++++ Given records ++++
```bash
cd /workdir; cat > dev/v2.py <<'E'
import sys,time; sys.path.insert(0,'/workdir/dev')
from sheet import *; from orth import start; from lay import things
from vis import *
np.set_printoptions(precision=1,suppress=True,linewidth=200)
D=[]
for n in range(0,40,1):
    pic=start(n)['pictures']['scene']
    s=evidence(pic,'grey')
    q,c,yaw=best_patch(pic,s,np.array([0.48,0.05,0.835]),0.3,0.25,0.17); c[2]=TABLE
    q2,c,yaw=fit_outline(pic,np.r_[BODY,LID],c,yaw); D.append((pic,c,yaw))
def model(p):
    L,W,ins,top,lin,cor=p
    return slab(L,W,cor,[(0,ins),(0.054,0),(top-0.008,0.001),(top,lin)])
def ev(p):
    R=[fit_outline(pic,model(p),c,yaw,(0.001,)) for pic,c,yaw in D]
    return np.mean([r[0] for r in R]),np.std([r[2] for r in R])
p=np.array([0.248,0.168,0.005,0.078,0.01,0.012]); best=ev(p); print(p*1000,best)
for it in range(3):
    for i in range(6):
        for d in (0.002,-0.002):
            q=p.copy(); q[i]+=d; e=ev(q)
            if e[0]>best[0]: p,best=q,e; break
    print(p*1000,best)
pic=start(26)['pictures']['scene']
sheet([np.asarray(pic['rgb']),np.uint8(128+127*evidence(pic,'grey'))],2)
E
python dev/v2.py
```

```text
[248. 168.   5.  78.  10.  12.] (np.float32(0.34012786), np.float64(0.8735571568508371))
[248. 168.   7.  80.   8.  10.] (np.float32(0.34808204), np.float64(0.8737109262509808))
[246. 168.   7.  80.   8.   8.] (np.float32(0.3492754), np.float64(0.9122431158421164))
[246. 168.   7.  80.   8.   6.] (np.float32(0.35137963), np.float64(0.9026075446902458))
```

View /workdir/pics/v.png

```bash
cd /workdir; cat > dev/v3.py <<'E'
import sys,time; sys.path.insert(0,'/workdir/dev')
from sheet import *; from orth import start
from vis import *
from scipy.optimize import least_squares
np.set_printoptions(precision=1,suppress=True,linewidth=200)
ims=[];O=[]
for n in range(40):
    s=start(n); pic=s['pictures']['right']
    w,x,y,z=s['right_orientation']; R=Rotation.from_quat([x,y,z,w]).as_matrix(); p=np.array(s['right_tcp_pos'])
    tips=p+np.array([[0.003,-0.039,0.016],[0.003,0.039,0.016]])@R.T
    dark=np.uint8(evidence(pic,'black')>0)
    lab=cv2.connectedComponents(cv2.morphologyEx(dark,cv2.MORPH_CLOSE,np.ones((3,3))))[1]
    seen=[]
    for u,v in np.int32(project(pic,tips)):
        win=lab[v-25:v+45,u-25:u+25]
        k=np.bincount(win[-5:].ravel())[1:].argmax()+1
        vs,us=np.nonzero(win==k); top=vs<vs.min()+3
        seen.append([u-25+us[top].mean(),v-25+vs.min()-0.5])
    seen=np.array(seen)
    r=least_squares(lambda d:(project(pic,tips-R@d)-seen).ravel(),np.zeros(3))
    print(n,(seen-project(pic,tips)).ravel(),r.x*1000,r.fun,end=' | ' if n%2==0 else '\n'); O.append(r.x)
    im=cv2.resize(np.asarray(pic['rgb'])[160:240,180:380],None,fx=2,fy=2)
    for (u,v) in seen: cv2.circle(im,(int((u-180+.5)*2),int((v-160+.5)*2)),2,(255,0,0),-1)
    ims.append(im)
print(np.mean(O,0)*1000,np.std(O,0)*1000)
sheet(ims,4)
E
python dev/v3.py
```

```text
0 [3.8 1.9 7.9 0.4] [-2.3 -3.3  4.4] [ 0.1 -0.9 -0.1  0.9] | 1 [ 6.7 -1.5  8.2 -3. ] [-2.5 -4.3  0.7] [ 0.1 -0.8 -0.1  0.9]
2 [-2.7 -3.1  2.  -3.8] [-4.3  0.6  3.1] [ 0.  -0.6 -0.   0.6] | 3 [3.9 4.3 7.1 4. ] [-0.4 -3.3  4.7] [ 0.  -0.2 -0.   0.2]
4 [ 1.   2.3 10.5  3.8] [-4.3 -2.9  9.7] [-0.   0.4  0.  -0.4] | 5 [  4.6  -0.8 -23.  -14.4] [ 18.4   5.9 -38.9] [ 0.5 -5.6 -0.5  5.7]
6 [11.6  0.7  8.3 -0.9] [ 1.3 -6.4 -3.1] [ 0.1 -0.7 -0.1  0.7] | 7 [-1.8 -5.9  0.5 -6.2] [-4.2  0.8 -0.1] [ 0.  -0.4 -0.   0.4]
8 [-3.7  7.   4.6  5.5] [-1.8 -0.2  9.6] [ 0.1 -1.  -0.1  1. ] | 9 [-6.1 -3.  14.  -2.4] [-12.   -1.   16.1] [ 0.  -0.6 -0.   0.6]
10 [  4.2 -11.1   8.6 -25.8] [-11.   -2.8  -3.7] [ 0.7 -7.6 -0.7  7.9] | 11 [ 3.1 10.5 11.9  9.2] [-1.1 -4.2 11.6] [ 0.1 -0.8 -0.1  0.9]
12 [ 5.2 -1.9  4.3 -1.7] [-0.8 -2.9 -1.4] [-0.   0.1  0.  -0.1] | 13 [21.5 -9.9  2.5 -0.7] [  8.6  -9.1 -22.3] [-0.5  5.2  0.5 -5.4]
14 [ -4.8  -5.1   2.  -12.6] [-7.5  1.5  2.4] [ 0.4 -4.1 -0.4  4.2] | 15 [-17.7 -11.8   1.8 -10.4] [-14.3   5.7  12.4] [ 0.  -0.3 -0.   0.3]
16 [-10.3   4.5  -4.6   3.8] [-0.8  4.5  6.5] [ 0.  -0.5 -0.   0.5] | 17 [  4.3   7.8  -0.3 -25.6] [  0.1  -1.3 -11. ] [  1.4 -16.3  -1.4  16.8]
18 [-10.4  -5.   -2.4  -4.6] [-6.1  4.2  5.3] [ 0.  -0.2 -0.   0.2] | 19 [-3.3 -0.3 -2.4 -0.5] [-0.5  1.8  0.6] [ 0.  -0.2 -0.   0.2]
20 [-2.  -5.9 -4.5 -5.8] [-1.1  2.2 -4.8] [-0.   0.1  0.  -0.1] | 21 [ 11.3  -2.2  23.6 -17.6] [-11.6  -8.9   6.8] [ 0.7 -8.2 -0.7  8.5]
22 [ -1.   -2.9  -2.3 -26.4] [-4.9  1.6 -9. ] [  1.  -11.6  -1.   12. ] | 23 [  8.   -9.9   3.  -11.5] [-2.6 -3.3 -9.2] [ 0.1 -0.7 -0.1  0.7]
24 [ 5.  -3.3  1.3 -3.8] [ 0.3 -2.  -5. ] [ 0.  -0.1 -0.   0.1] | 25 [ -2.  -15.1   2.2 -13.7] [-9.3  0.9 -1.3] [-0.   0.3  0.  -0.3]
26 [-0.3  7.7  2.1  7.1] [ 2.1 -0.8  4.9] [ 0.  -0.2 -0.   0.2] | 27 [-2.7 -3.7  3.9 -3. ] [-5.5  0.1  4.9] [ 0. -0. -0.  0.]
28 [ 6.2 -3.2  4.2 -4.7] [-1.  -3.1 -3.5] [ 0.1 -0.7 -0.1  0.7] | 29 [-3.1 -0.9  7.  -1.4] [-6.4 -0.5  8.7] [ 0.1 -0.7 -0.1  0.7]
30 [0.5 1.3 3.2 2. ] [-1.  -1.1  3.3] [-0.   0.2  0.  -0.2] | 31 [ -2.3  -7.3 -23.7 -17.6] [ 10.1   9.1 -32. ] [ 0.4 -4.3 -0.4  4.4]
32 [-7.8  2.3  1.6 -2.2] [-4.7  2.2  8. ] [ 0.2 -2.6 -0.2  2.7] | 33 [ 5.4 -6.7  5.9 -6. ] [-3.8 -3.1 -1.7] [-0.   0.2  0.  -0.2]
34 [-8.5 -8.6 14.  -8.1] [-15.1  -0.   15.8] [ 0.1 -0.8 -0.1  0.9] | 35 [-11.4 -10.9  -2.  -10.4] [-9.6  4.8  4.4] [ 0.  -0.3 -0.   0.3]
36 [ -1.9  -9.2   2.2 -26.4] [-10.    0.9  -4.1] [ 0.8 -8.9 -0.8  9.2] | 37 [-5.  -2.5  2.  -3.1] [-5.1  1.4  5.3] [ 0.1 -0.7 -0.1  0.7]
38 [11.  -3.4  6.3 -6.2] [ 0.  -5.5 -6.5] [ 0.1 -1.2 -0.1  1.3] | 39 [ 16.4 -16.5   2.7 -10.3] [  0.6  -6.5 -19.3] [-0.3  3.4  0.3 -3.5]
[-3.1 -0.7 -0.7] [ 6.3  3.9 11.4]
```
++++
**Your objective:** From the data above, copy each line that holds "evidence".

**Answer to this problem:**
    s=evidence(pic,'grey')
sheet([np.asarray(pic['rgb']),np.uint8(128+127*evidence(pic,'grey'))],2)
    dark=np.uint8(evidence(pic,'black')>0)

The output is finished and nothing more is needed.